History of Burwood Road
As we delve into the history of the streets around 黑料app, we are reminded that the shops and services on Burwood Road are also part of our regular routine. What has Burwood Road looked like for the girls and staff at 黑料app over the years?
Early Burwood Road
Until 1833 there were no streets between Parramatta and Liverpool Roads though a few tracks seem to have been used by general agreement between the landowners. Maps from 1835 show the first street linking Liverpool and Parramatta Roads which was known first as Comer’s Lane, and then for many years as Neich’s Lane, before becoming Burwood Road in 1886. (Comer and Neich were described in the last post: James Comer was an early landowner and builder, and his son-in-law was Emanuel Neich to whom Comer gifted The Bath Arms Inn.)
Burwood Road, at first merely a grassy track, gradually became a key road and began to attract shops and services for the growing Burwood community.
In its ‘village’ days of the late 19th and early 20th centuries, Burwood Road was an unmade street with wide verandahs that had convenient posts for customers to hitch their horses, carts and sulkies. These verandah posts were seen as a nuisance once motor cars took over as they hindered the opening of the passenger-side doors. So in the early 1920s, Burwood Council ordered that the posts be replaced by cantilever supports on the upper side of the verandahs. This dramatically altered the face of Burwood Road’s shopping area.
Until the late 1960s, the shops and service along Burwood Road extended for about a kilometre and mainly expand south of the railway line.

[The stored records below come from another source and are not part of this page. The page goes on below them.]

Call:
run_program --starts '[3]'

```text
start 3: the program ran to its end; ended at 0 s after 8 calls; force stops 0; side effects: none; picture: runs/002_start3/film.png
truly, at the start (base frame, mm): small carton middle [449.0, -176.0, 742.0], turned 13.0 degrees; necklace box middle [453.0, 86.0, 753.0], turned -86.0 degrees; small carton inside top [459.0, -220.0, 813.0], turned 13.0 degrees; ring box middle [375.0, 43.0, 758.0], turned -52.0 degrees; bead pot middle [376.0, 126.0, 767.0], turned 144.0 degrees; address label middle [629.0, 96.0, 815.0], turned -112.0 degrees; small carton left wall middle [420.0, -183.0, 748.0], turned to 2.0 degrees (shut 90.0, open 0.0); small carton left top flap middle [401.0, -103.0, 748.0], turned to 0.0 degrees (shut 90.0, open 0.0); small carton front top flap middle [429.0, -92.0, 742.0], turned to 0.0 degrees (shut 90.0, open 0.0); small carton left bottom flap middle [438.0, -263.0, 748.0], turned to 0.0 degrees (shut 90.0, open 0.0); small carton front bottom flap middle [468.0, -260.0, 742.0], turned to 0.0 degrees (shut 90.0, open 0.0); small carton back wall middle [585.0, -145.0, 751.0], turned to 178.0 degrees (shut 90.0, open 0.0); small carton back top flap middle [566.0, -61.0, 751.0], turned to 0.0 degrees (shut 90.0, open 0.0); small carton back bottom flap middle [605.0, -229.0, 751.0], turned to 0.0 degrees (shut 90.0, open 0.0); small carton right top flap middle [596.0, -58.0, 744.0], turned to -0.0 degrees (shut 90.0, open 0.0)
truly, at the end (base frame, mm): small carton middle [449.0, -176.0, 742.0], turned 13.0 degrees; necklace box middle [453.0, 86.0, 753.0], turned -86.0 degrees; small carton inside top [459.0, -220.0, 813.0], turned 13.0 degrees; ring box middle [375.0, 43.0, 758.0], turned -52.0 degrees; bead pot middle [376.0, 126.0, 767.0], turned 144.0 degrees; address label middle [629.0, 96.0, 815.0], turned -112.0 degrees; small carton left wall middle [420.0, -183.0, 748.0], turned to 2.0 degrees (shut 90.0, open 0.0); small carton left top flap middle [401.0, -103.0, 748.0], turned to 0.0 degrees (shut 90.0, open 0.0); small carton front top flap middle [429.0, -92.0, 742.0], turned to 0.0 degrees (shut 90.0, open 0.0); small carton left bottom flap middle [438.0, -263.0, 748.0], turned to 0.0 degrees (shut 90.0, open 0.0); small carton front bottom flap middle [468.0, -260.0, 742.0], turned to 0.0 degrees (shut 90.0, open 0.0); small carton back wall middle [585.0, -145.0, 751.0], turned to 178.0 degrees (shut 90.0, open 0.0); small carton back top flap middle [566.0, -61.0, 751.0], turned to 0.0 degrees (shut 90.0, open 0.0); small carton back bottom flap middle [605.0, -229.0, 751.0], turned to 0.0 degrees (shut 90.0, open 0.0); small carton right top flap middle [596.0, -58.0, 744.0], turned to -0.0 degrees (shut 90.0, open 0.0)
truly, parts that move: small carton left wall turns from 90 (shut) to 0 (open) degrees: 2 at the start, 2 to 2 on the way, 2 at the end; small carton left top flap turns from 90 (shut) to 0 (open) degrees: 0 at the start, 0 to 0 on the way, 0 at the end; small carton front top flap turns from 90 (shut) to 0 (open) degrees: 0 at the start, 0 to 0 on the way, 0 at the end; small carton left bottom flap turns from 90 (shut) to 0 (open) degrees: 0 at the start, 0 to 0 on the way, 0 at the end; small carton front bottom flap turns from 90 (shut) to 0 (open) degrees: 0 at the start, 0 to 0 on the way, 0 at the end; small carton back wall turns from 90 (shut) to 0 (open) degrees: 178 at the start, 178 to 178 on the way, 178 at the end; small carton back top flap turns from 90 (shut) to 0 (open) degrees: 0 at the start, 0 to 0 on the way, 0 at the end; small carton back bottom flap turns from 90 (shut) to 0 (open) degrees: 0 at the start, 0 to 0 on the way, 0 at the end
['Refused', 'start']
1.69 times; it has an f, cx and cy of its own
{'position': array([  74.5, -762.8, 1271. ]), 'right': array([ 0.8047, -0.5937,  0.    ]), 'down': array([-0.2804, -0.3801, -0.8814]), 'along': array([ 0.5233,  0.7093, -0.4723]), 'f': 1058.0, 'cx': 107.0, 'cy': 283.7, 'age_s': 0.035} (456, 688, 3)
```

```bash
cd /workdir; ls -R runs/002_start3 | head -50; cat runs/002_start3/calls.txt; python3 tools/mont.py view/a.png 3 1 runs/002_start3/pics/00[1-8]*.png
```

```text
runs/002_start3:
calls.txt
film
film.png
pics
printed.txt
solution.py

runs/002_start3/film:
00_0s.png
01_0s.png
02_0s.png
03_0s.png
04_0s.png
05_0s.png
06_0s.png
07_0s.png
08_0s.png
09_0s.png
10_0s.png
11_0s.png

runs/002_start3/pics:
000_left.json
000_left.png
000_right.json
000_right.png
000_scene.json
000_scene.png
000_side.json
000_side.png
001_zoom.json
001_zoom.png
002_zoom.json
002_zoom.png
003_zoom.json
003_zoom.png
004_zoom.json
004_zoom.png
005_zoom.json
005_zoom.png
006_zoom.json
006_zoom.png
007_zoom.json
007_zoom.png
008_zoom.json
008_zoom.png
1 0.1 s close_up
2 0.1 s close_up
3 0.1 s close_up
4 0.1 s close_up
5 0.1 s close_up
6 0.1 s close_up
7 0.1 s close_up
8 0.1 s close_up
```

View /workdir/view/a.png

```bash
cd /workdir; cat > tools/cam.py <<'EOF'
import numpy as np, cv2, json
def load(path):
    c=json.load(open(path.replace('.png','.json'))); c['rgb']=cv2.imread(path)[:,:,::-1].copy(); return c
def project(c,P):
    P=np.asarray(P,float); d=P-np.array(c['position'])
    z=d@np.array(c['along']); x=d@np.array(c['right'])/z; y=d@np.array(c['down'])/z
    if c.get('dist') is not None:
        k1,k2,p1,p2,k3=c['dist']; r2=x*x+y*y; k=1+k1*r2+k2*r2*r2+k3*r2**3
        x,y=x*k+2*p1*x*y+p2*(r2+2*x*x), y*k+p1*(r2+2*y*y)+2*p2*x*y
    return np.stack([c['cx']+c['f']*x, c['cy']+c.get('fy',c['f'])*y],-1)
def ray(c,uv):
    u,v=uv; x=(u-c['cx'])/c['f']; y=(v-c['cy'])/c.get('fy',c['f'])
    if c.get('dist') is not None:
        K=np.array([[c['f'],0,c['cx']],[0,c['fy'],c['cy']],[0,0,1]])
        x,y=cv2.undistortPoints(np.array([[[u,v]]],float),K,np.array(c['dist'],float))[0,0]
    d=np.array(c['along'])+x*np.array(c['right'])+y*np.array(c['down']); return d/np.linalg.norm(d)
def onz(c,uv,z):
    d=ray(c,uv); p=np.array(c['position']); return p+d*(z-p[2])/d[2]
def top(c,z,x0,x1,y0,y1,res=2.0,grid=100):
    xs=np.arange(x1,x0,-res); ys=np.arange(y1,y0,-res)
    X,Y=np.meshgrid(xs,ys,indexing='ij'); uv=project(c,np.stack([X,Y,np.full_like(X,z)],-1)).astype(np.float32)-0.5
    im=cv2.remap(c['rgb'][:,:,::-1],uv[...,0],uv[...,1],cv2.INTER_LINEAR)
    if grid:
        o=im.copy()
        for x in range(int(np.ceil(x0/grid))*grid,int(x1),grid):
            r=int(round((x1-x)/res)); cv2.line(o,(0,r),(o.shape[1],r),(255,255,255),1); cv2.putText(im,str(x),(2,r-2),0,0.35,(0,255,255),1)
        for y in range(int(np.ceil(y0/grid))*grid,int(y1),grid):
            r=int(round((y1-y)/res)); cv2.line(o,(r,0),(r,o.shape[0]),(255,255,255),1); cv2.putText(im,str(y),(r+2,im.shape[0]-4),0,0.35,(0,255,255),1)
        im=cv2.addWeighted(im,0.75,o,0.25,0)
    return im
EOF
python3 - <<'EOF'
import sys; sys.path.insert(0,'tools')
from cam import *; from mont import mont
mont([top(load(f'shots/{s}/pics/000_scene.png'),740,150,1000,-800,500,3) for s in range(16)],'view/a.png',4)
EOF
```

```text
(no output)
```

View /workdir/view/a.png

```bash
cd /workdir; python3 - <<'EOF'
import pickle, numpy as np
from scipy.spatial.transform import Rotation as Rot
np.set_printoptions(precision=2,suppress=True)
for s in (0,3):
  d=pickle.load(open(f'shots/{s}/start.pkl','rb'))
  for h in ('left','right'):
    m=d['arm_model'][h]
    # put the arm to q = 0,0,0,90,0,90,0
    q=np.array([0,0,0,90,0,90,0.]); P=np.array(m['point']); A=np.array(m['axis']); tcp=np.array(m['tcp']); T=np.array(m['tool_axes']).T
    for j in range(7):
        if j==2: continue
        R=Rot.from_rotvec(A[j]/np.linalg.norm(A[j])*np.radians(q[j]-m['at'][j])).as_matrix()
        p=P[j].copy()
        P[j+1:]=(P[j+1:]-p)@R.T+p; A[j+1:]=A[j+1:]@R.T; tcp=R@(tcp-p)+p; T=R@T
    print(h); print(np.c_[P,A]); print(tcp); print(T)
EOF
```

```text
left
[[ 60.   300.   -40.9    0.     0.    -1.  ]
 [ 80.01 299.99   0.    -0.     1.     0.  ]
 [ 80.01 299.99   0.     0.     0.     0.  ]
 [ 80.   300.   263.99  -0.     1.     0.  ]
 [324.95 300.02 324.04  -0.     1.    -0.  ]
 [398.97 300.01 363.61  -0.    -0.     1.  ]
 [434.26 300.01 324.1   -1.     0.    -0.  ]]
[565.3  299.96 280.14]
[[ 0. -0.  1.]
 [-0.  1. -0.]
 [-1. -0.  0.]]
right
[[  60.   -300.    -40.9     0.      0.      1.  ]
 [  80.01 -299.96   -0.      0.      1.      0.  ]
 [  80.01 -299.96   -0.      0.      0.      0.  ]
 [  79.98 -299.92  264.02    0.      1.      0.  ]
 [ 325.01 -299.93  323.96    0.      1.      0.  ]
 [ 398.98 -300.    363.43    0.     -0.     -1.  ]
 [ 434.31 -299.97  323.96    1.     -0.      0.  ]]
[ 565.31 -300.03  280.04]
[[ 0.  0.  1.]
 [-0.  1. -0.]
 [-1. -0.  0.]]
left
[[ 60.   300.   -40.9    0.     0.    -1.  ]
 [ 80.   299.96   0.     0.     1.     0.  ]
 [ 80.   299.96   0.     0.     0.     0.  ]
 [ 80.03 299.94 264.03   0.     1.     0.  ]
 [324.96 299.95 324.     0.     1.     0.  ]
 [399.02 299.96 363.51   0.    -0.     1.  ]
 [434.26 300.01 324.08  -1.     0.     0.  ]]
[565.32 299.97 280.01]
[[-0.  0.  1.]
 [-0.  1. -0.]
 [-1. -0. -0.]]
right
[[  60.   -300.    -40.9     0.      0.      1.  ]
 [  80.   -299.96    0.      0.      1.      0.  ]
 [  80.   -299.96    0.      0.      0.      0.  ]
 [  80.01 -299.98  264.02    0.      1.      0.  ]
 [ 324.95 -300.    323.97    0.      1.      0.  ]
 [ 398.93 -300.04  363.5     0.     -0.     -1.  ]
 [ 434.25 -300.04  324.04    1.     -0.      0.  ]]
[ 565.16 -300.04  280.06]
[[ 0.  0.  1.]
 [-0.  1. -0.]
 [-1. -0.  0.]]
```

The coming of Westfield reversed this trend entirely. The development of half a hectare of land at the northern end of the shopping strip transformed the Burwood Road shopping and business centre hub from the southern to the northern side of the railway line.
Businesses Around Burwood Park
Before Westfield influenced the focus of shops and services on Burwood Road, the area around Burwood Park did contain a few businesses. The photo featuring a parade down Burwood Road was taken sometime before 1920. Burwood Ice Works stands at the corner of Burwood Road and Wilga Street at what is now the northwest corner of Westfield.
It is hard to tell from the photo, and also not available in its description, but the parade may have been for local men leaving for, or returning from, WWI. The 黑料app Archives contain three photos taken by an unknown student in 1916 showing a parade along Burwood Road of local men leaving for WWI.

The Astor Theatre
Towards the end of the WWI, beautifully adorned cinemas started appearing in the suburbs. In 1921, The Astor Theatre opened on Burwood Road at the corner of Wilga Street, across from Burwood Park.
Although not as opulent as other local cinemas such as the Burwood Palatial Theatre in Station Street or the Melba Theatre on Mosely Street, the Astor Theatre had a clean Art Deco style. Unlike the Palatial, the Astor did not have a Wurlitzer organ, but it did boast air conditioning and the innovative lighting designs of Arnold
Zimmerman. Zimmerman (1897-1985) was a Swiss-born artist (a 1943 Archibald Prize entrant) and designer, who was responsible for, or contributed to, the interior design of the Hydro Majestic at Medlow Bath, the Anzac Memorial in Sydney, the Paragon Cafe at Katoomba, Sydney’s Luna Park, and many other Art Deco buildings in Australia and New Zealand.
From its opening, the Astor was very popular. It changed its programs twice a week and showed a special children’s matinee on Saturday afternoons: “The Saturday matinee always included two movies; and young boys carried lolly trays at intermission to sell to the audience. The National Anthem (at first ‘God save the King’ until George VI’s death in 1952, and then after ‘God save the Queen’) was always played prior to each movie’s screening.”
The original Astor Theatre was demolished in the 1960s to make way for the Westfield development and was rebuilt as the Hoyts Burwood Theatre, encased within the Westfield structure.

Westfield Shoppingtown Burwood
The first Westfield development was named ‘Westfield Place’ and opened in July 1959 in Blacktown. The name Westfield was derived from ‘west’ relating to the west Sydney location and ‘field’ due the development’s location on subdivided farmland.
The sixth Westfield development to open, in October 1966, was the Westfield Shoppingtown Burwood. When it opened it was praised as being one of the most beautiful indoor shopping centres in the world. The Burwood development was the first shopping centre with major department stores (Coles, Winns, Mark Foys and Farmers, which became Grace Bros and then Myer), and, importantly, it was the first centre to be branded with the Westfield logo.
Burwood was also the first Westfield shopping centre to be branded as a ‘Shoppingtown’. The idea of a Shoppingtown was that the centre would contain shops as well as other services like cinemas, petrol stations, doctors and dentists. It was also the first shopping centre in NSW to have shops sloped on an incline making it possible for shoppers to access the two levels inside the centre without having to use stairs
Although Burwood Westfield was renovated twice, in 1972 and 1976, none of the original centre remains. In 1999, the entire centre was demolished and was reopened to the public in 2000. Burwood was the first Westfield shopping centre to be totally demolished and rebuilt.